According to the Financial Times, staff were informed of the proposed move on Wednesday (10 June), with the firm stating that the restructuring was planned prior to Covid-19 but was delayed following the lockdown announcement on 23 March.
A spokesperson told Accountancy Today: “I can confirm we are progressing with a restructuring project which was planned prior to the Covid-19 outbreak, but was subsequently put on hold during the lockdown.
“This involves areas of our tax and advisory business where we are unable to achieve the levels of profitability aligned to our business plan and puts the roles of around 70 people at risk. We are consulting with those individuals affected, and discussing redeployment options where suitable.”
The spokesperson added: “Having assessed the criteria for using furlough, the firm believes it would be inappropriate for it to do so in these circumstances. The furlough mechanism was designed to preserve roles that had temporarily diminished or ceased as a result of Covid-19 and where there is a reasonable prospect of that work returning as the UK comes out of lockdown.
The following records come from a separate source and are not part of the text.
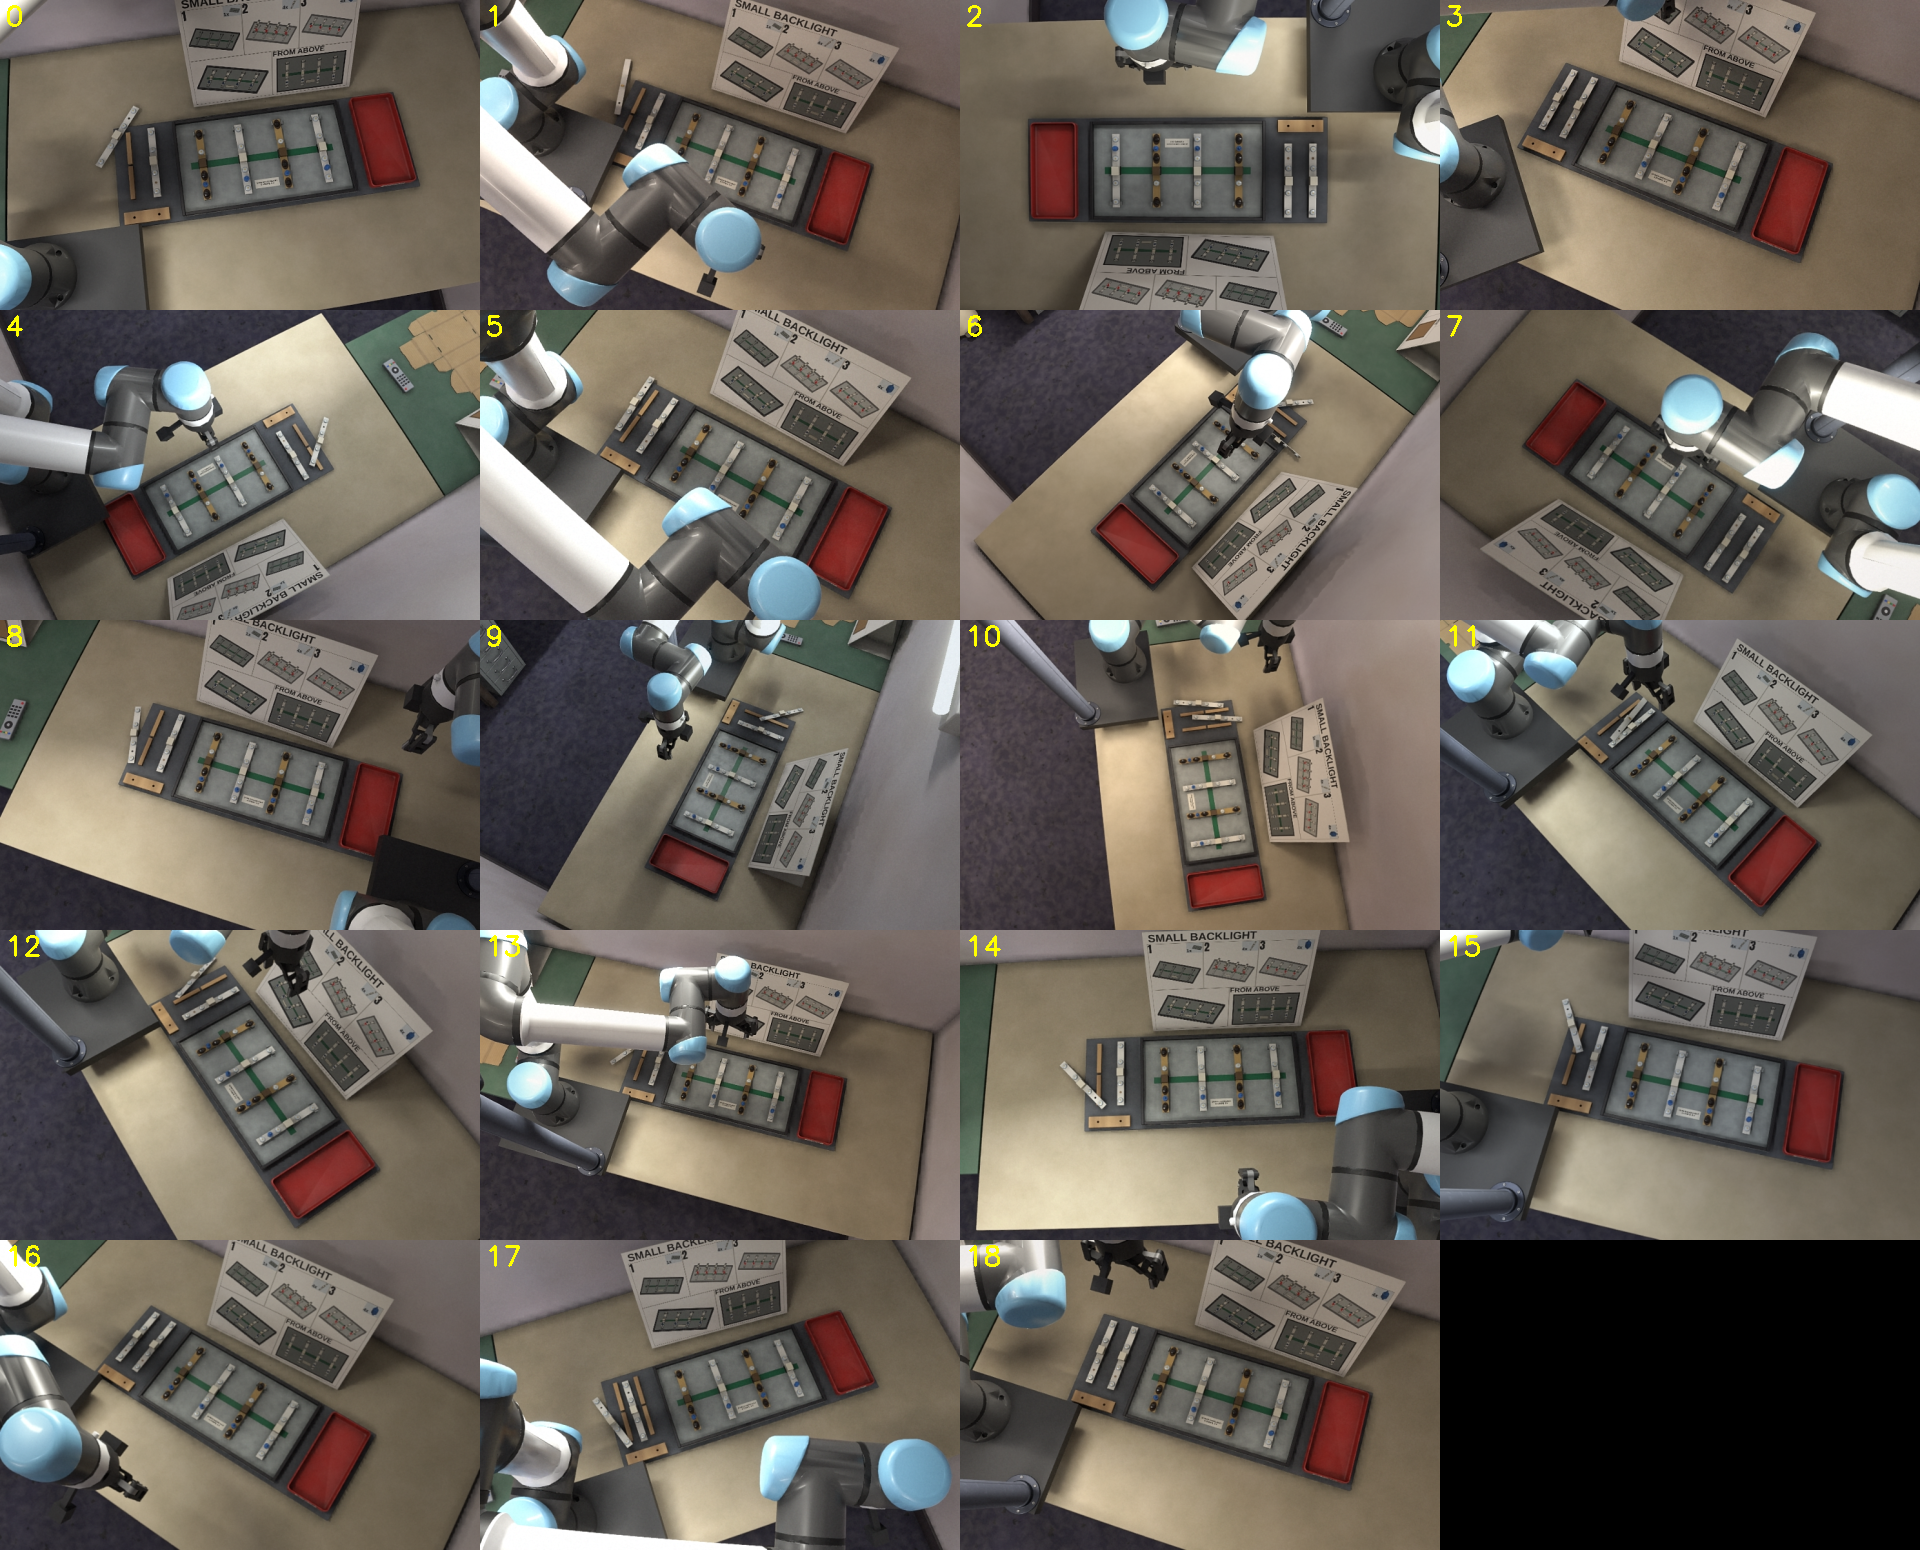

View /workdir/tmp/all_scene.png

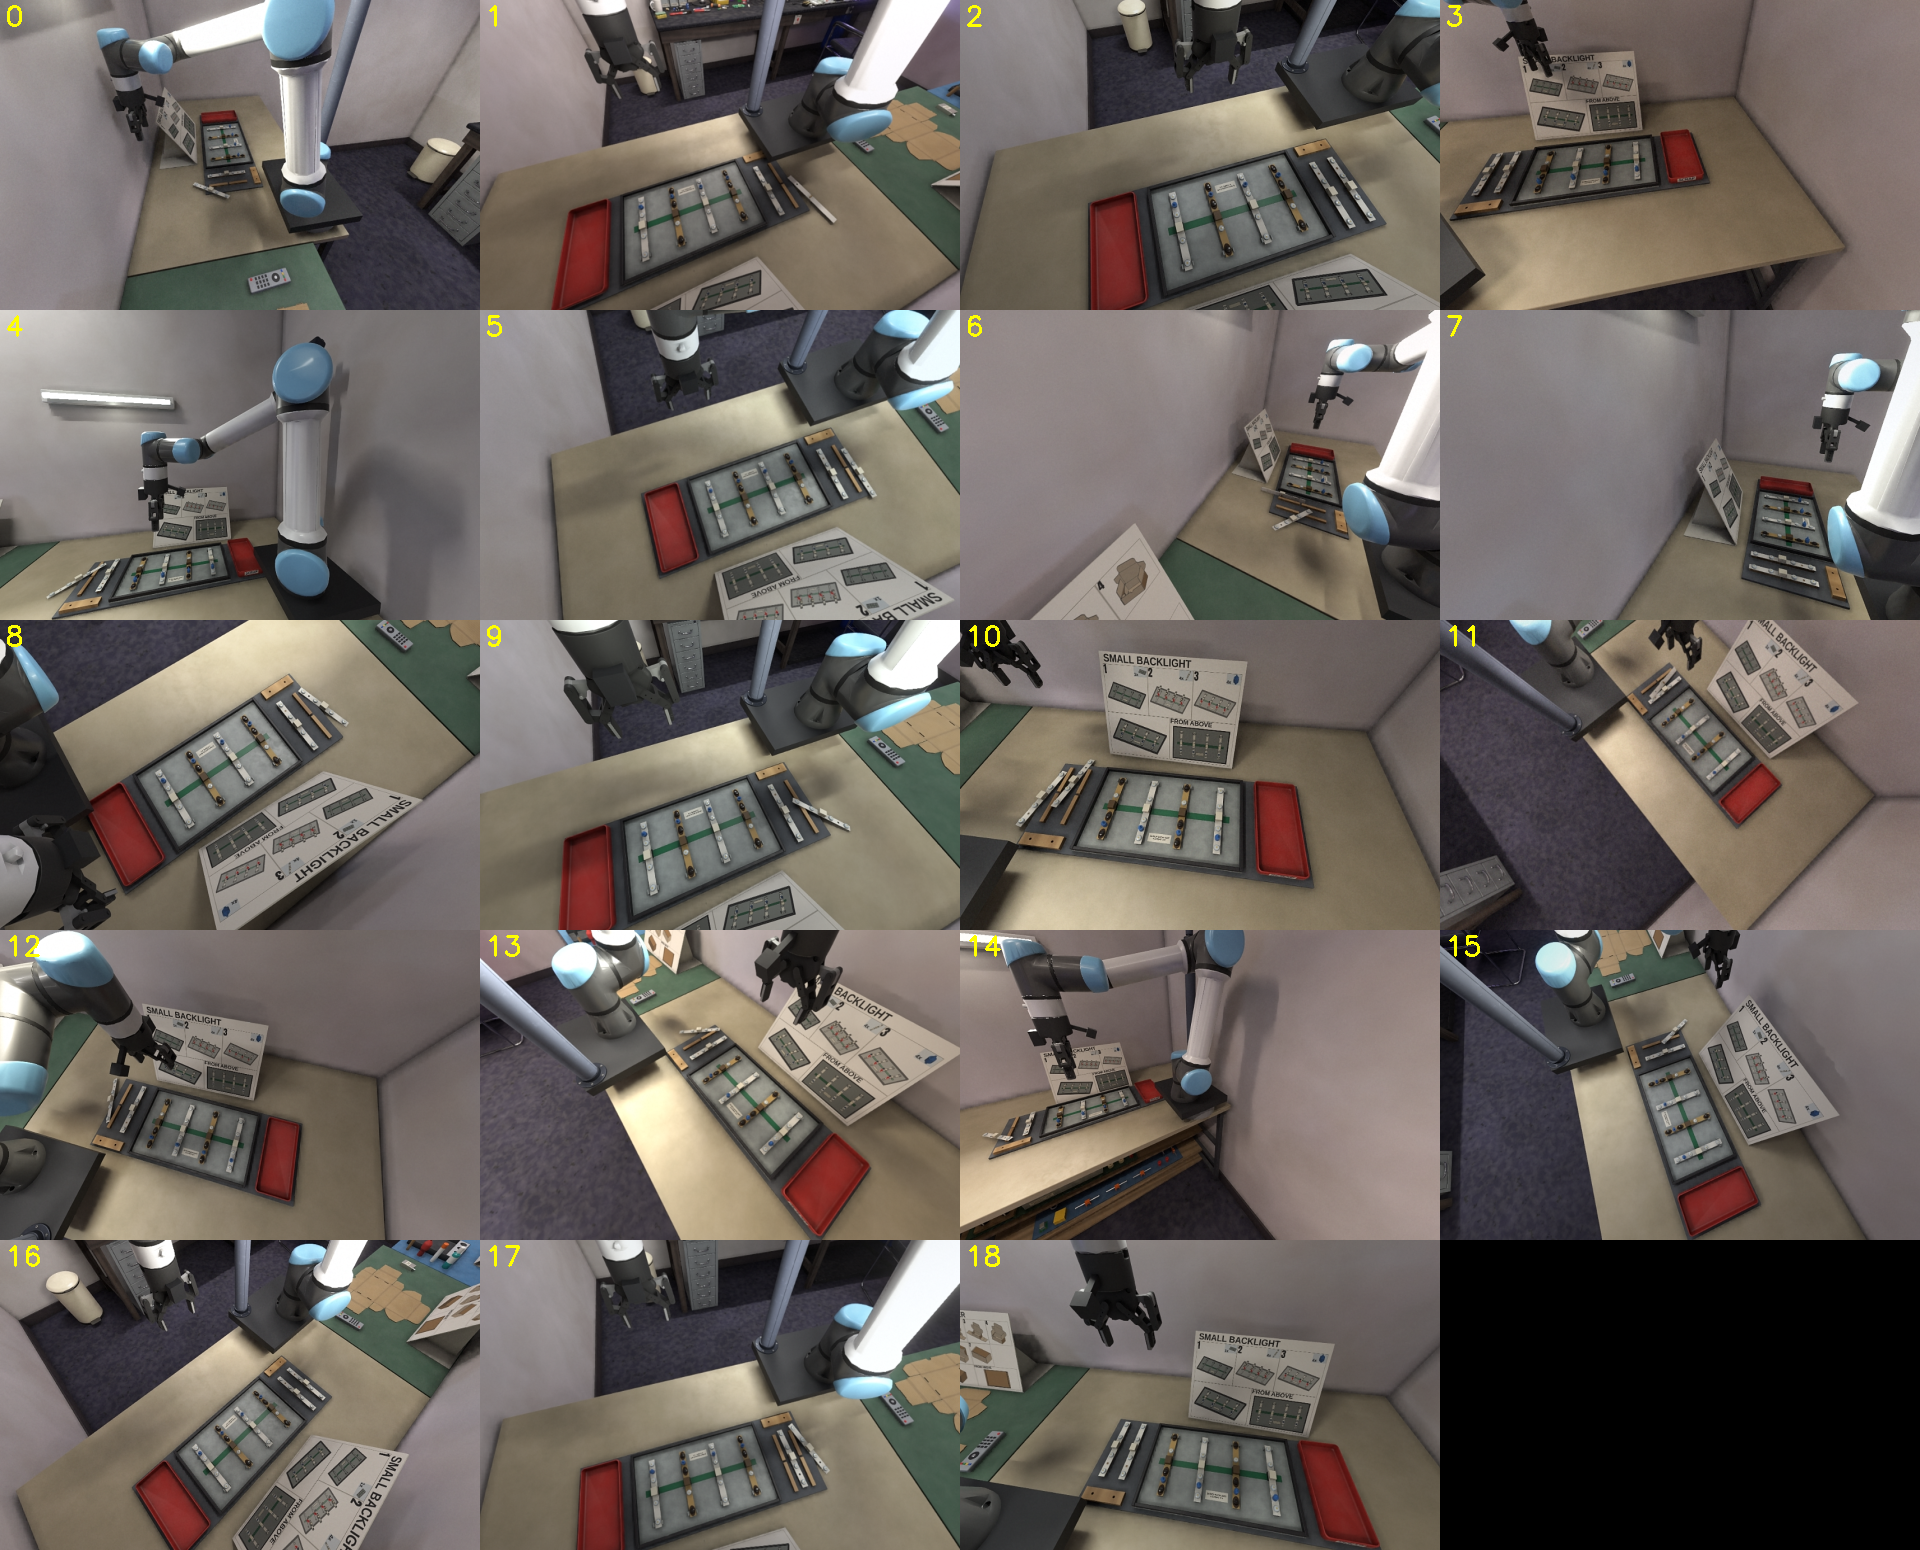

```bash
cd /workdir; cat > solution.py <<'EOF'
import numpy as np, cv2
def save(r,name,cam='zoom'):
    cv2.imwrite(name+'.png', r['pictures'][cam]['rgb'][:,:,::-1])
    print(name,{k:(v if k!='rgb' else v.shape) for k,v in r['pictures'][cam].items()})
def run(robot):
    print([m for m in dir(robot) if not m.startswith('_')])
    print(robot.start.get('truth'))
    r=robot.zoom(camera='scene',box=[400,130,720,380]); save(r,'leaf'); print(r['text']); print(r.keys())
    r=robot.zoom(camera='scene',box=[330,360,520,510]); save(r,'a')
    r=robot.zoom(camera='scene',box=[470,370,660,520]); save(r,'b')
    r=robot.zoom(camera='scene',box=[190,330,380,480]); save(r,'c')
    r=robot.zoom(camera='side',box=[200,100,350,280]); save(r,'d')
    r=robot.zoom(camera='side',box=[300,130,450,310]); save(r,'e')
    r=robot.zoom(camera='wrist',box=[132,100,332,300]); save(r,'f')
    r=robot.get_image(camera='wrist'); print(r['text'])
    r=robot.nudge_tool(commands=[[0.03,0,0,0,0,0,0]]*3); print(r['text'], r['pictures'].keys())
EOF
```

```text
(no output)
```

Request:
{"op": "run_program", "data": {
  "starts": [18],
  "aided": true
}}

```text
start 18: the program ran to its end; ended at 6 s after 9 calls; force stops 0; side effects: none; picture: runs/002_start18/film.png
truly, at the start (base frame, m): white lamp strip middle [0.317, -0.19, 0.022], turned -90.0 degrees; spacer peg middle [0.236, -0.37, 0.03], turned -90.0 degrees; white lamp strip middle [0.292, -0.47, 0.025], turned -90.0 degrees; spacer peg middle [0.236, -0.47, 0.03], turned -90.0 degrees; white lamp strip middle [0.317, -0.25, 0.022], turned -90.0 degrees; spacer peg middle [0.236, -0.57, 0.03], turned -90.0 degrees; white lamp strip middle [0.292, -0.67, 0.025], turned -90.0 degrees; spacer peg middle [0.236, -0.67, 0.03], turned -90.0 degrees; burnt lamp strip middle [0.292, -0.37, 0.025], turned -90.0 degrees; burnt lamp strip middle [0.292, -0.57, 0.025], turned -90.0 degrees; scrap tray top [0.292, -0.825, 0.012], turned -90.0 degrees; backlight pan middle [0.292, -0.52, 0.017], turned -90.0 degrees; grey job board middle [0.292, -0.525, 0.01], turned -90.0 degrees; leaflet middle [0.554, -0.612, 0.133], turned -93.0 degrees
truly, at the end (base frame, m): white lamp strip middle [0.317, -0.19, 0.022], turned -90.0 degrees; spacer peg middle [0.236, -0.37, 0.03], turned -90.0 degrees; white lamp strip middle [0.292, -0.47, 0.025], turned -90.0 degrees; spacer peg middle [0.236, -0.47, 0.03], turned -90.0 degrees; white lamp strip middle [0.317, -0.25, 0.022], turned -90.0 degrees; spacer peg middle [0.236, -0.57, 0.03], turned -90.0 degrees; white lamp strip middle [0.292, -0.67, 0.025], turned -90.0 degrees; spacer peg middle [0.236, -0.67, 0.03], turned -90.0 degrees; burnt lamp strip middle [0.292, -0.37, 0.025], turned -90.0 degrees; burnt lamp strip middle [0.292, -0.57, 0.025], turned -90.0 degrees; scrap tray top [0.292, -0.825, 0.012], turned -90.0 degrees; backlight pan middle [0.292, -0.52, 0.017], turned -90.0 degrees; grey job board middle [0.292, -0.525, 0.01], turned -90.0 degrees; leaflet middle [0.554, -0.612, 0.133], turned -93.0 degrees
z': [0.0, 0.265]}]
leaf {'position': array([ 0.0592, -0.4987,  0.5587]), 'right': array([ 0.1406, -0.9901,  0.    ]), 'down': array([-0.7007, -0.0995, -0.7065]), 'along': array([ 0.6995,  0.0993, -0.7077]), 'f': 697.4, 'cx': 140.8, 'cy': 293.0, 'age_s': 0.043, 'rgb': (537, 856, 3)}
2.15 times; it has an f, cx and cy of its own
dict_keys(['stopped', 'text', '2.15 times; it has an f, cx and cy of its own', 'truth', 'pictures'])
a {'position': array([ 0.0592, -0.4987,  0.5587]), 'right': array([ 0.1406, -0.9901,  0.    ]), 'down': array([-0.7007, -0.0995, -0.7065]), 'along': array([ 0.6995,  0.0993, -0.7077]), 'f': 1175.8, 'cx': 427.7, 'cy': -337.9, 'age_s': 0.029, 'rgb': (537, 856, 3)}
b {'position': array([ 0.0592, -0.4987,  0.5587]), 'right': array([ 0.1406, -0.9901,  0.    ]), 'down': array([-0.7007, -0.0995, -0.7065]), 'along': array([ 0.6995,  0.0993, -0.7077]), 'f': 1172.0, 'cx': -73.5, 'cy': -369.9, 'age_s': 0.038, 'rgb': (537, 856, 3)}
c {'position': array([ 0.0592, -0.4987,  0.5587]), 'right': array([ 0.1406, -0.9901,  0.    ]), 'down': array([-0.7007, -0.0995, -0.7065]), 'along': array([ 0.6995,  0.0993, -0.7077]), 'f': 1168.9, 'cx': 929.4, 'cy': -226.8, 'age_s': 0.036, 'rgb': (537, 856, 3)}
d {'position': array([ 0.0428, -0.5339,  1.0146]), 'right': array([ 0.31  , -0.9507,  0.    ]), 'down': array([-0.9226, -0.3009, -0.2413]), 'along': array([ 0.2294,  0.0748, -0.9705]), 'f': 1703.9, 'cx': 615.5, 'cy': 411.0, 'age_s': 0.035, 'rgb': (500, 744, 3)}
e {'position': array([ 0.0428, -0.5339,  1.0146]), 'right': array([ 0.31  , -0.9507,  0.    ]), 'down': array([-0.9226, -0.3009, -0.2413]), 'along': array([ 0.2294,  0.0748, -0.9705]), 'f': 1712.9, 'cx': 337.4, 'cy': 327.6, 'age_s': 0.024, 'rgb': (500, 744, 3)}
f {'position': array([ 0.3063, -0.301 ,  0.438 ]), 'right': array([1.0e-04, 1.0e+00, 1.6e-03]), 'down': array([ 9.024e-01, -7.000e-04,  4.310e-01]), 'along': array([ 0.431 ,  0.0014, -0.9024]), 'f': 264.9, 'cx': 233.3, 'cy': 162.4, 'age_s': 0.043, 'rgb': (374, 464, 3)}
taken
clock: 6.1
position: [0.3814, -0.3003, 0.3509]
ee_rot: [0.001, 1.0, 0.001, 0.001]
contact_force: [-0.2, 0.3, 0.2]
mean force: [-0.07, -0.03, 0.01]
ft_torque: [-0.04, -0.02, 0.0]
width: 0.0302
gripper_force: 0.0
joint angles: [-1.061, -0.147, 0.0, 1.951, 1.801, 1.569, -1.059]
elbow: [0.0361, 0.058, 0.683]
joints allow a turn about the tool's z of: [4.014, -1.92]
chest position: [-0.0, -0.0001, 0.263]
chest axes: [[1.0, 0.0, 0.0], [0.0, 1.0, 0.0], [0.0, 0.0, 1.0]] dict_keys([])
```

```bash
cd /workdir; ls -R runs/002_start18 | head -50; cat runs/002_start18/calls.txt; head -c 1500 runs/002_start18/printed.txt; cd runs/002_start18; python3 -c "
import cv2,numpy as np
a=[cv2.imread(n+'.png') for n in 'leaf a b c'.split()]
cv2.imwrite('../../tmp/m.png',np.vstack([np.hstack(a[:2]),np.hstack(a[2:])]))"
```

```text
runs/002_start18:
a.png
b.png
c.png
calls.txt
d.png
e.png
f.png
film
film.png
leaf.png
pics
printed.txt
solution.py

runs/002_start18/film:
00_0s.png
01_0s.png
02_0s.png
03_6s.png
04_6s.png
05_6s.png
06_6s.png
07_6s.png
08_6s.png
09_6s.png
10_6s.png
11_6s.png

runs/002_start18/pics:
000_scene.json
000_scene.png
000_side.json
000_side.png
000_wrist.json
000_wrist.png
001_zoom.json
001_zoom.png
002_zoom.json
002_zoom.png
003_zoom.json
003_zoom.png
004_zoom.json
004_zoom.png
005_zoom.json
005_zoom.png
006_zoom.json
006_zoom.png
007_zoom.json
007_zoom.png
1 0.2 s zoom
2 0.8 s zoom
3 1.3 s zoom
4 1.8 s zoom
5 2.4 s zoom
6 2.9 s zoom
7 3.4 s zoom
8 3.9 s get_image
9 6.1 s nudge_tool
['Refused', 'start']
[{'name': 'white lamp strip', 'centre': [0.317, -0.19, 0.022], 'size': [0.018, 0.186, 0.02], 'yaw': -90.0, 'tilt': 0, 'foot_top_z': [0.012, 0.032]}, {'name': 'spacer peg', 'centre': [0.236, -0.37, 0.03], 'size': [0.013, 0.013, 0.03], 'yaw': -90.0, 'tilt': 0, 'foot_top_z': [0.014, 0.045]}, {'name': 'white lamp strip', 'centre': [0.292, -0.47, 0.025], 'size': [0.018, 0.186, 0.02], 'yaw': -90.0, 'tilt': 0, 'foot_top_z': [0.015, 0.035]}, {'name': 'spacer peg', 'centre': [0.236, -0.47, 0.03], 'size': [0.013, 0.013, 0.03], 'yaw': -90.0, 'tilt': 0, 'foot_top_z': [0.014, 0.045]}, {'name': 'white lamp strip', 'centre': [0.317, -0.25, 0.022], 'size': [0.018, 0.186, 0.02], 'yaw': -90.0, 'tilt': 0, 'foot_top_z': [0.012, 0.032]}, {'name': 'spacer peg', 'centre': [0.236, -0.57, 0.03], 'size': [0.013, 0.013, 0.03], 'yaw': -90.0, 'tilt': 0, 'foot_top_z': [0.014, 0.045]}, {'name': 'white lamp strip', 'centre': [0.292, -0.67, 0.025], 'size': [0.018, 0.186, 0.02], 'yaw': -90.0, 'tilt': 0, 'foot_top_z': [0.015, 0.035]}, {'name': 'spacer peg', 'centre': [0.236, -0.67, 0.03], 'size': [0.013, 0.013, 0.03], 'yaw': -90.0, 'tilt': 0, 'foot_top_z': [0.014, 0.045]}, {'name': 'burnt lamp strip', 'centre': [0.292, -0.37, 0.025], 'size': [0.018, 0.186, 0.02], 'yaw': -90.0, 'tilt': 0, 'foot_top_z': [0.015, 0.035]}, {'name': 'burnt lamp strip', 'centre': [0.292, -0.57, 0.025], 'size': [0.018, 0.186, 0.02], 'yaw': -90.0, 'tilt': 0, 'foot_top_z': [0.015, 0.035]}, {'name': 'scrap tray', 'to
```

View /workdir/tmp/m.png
“As these roles at risk were deemed unsustainable in the future, it would be inappropriate for them to be furloughed. Whilst not an easy decision to take, particularly at this time, we are supporting those impacted asbest we can in these circumstances.”
In April Grant Thornton reportedly cut the pay and hours of what was reported to be around 300 members of staff whose workload had declined due to the pandemic, in a bid to mitigate the impact of Covid-19 on profits.
A spokesperson for Grant Thornton UK said at the time that although it entered this “unprecedented period” in a “strong financial position” it expected the impact of Covid-19 to mean its profits may come in 20% below previous expectations.